Avere tutto/ il romanzo di un grande Marco Missiroli

I nostri vizi o segreti. Mentre cerco sul computer qualcosa su Lucio Battisti, mi imbatto nella presentazione di un libro. Ascolto Marco Missiroli, che è uno scrittore italiano (nato a Rimini nel 1981) che vive e lavora a Milano. Lo conoscevo perchè scrive sul Corsera, con il suo primo romanzo, Senza coda (Fanucci,2005), ha vinto il Premio Campiello Opera Prima, nel 2019 si è classificato terzo al Premio Strega. Ma era la prima volta che lo vedevo e lo sentivo parlare. Parla della moglie, della figlia, e così scopro una persona interessante che mi piacerebbe conoscere. Ecco la motivazione per la quale ho letto l’ultimo suo coinvolgente romanzo con un titolo da canzone per Sanremo ” Avere tutto”. Non è il mio mestiere e dunque non svelo niente della trama, perchè questo romanzo di 168 pagine è fatto di un linguaggio accurato e avvolgente, di dialoghi brevissimi.

Ecco subito un esempio

Stiamo zitti, poi mi augura buona serata e le è rimasta la voce bella e anche io potrei dirle: amore.
Passata un’ora e mezza sono in macchina e mi riviene lei, il suo modo serio di dire scambio molecolare. E anche dopo, parcheggiando al bar Ilde e incamminandomi verso l’appuntamento, Bibi nell’attimo prima del gioco, quando le cose certe si arrendono alle cose possibili.

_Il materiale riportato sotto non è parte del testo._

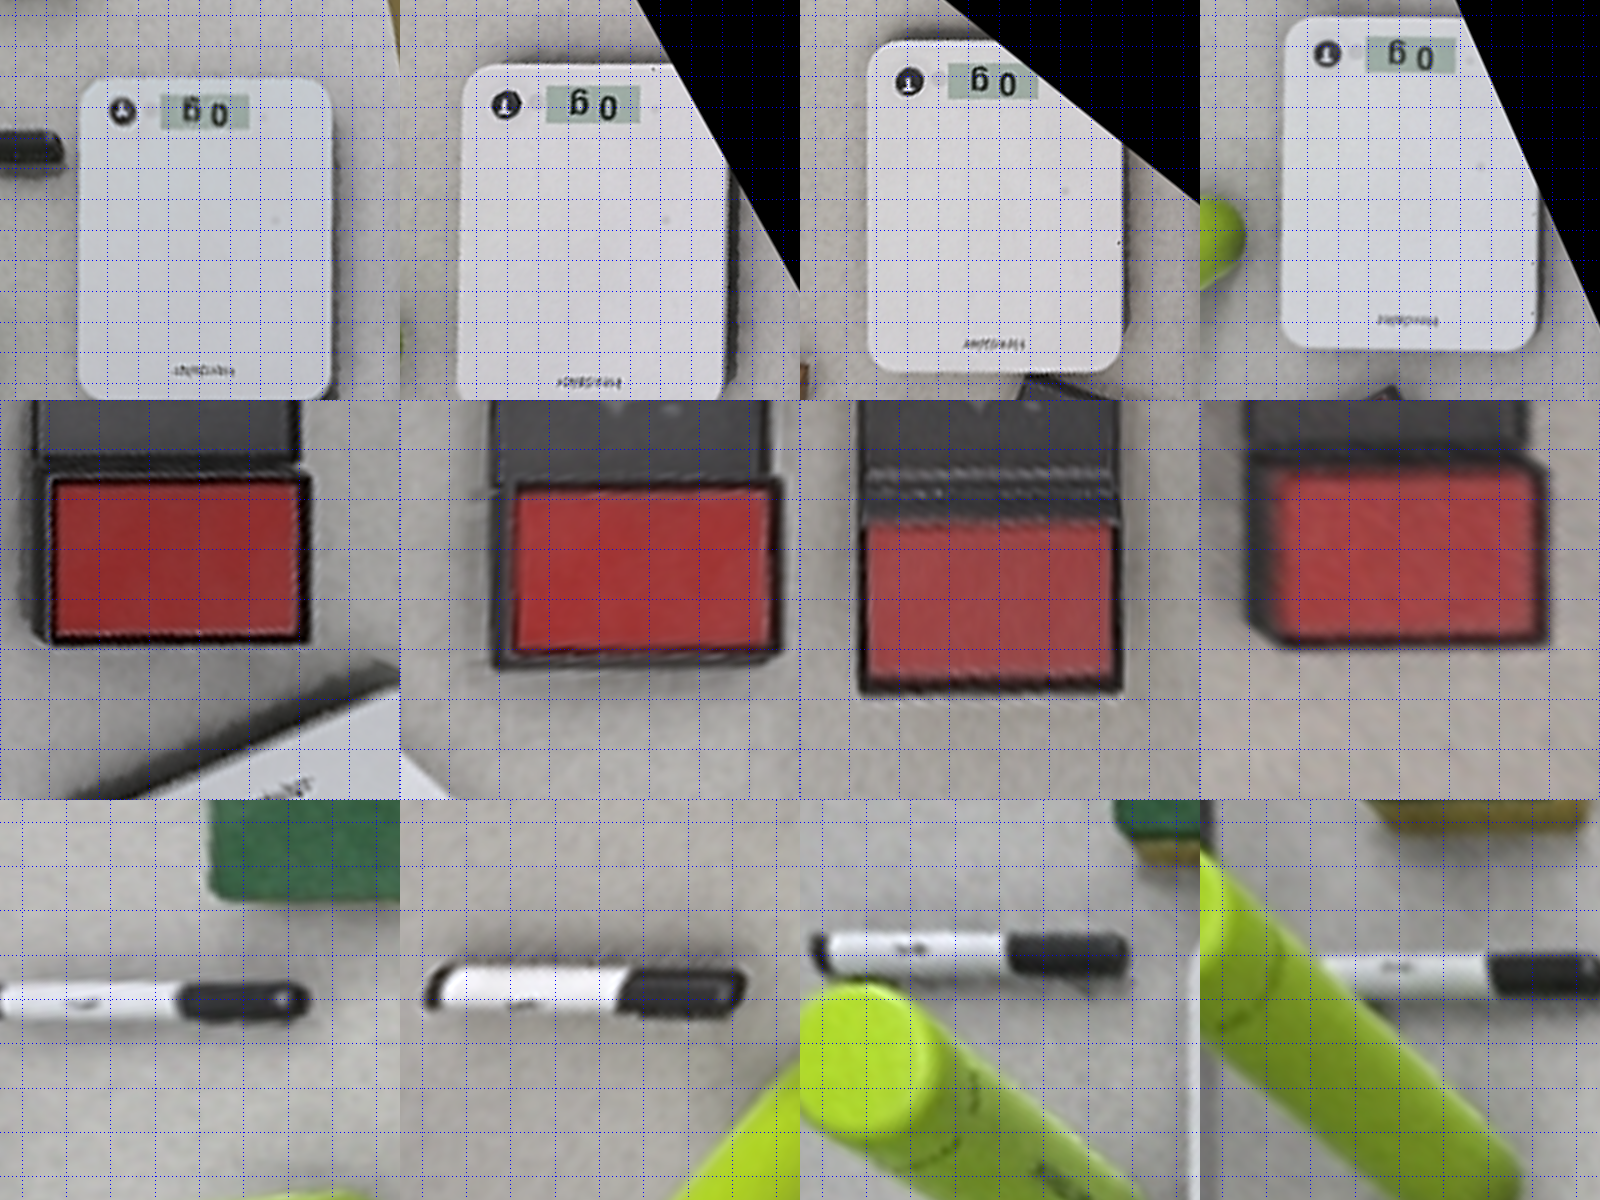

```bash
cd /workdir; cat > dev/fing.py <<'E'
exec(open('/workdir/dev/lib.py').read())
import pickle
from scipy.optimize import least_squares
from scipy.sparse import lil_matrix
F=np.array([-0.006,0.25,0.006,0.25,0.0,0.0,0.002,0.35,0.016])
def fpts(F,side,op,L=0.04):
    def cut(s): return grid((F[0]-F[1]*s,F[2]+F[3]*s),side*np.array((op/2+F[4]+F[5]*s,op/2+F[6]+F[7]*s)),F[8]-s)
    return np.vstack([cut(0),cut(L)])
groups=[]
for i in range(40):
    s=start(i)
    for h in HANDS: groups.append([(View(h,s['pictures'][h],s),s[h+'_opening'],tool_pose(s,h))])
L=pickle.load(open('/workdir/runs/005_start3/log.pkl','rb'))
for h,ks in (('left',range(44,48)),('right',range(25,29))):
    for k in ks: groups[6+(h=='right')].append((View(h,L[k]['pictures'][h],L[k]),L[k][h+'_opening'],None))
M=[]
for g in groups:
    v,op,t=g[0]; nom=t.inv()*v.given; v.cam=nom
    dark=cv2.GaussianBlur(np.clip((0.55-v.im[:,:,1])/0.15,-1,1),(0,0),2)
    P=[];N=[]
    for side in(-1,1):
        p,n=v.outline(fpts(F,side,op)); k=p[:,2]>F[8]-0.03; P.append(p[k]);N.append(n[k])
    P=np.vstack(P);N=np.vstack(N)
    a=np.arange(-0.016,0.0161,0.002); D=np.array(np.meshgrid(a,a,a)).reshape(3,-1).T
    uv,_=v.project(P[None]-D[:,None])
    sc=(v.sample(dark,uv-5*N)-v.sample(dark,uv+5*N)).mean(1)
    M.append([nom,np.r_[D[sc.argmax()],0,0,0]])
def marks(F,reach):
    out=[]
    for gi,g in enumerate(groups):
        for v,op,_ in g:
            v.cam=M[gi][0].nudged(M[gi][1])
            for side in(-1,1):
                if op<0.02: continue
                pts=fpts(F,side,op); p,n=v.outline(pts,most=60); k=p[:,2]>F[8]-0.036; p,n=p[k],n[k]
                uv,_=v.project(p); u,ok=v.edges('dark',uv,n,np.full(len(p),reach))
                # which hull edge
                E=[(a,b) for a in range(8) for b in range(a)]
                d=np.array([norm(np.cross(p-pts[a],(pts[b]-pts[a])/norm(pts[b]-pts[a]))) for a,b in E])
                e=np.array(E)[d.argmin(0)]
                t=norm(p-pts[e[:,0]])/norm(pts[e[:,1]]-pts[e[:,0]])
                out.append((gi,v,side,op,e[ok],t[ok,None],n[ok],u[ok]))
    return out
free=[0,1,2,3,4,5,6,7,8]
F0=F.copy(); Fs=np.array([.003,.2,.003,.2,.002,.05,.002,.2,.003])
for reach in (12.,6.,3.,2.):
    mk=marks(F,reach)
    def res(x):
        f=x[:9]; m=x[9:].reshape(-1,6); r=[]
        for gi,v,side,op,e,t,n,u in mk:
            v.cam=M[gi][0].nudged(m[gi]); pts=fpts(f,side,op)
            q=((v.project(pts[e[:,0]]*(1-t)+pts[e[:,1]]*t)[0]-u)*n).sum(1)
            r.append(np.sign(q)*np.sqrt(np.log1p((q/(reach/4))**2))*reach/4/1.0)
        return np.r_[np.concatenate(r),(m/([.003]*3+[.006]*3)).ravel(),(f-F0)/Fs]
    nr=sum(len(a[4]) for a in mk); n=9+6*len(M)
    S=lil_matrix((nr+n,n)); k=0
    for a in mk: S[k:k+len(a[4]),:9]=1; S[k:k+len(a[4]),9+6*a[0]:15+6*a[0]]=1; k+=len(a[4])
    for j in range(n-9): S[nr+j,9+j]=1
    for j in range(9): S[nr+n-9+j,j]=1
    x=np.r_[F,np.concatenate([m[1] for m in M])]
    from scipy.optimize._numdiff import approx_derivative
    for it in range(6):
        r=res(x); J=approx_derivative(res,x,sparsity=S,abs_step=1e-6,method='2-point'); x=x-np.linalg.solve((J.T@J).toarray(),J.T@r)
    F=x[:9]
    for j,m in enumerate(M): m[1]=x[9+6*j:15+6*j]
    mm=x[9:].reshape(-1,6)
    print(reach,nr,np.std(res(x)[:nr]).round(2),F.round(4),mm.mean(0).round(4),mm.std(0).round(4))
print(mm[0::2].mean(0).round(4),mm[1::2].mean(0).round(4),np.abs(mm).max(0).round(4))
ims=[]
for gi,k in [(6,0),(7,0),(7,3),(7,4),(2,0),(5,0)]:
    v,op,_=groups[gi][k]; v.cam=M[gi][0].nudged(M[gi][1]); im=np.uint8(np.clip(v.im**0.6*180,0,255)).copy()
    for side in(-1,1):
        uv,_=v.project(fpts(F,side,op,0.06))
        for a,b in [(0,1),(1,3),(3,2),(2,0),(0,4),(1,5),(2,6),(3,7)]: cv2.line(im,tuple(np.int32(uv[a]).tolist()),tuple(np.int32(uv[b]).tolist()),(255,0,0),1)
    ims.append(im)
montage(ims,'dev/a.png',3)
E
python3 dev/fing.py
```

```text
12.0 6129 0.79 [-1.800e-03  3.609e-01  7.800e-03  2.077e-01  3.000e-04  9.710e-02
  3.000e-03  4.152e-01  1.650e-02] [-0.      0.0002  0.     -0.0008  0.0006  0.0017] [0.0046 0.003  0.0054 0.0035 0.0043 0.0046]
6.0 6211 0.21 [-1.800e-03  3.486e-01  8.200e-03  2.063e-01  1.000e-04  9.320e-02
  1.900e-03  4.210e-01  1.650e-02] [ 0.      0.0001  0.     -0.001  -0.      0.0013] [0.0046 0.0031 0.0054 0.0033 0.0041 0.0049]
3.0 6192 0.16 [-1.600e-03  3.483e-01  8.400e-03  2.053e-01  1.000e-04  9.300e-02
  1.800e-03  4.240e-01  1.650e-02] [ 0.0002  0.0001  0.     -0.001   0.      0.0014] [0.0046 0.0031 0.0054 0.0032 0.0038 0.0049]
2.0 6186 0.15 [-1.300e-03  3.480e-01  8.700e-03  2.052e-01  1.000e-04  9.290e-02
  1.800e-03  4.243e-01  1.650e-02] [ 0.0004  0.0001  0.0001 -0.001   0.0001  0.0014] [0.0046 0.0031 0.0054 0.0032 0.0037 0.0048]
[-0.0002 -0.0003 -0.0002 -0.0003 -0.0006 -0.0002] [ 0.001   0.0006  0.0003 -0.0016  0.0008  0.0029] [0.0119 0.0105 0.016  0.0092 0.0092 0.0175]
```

Nando è il padre, Sandro il figlio, e a legarli è la madre in un triangolo sentimentale che si svolge a Rimini. Avere tutto, dove rintraccio due segni a me molto cari (la canzone Il mondo, di Jimmy Fontana, e il libero della Juve Gaetano Scirea) è una storia di dipendenze. Il padre ha lavorato sui bus turistici, fatto il ferroviere, posseduto il bar America, ma la sua passione è quella di ballerino. Perché lui e sua moglie ballavano in tutte le competizioni della riviera romagnola e ballavano per vincere. Anche a Sandro, che lavora come pubblicitario a Milano, piace vincere, è una malattia di famiglia. Inoltre ha quella precarietà, a 40 anni, che noi padri non abbiamo conosciuto. Poi ci sono le donne, Giulia, Bibi, Caterina, in un racconto che va avanti e indietro nel tempo e all’inizio disorienta fin quando non si capiscono gli incastri. Cos’è rimasto a Sandro, che voleva avere tutto?

Cosa rimane a ciascuno di noi, ogni volta che sfidiamo la fortuna e ripensiamo al passato, alle nostre alterne vicende? Rimuginiamo: con venti anni di meno e un milione di euro in più, cosa avremmo fatto? Un romanzo potente sul rischio di vivere, in una città di provincia che sembra vivere una stagione all’anno, ma, ripeto, il plot narrativo passa in secondo piano. Qui ogni parola è cesellata, ogni frase è scolpita e  Marco Missiroli s’impone, per i miei gusti, come un autore da non perdere più di vista.

“Imbocco la circonvallazione, un budello strozzato dove la città finisce, questa terra con il suo passaggio al freddo che assomiglia ad un riposo, la luce stanca e le persone e le cose che ridiventano loro fuori dall’estate. Lascio la circonvallazione e lascio Rimini, la mattina ora è cresciuta e via via che arrivo a Montescudo s’impregna di selvatico”.

Questo, si vede, è un romanzo abbastanza personale, dove l’autobiografia c’è ma (forse) è utilizzata per dare quella sincerità e verosimiglianza che cattura il lettore. Tratto da una storia vera, ormai tutti i film non rinunciano a questa epigrafe iniziale, e anche gli scrittori s’ inventano personaggi volendo farci credere che svelano la loro vita.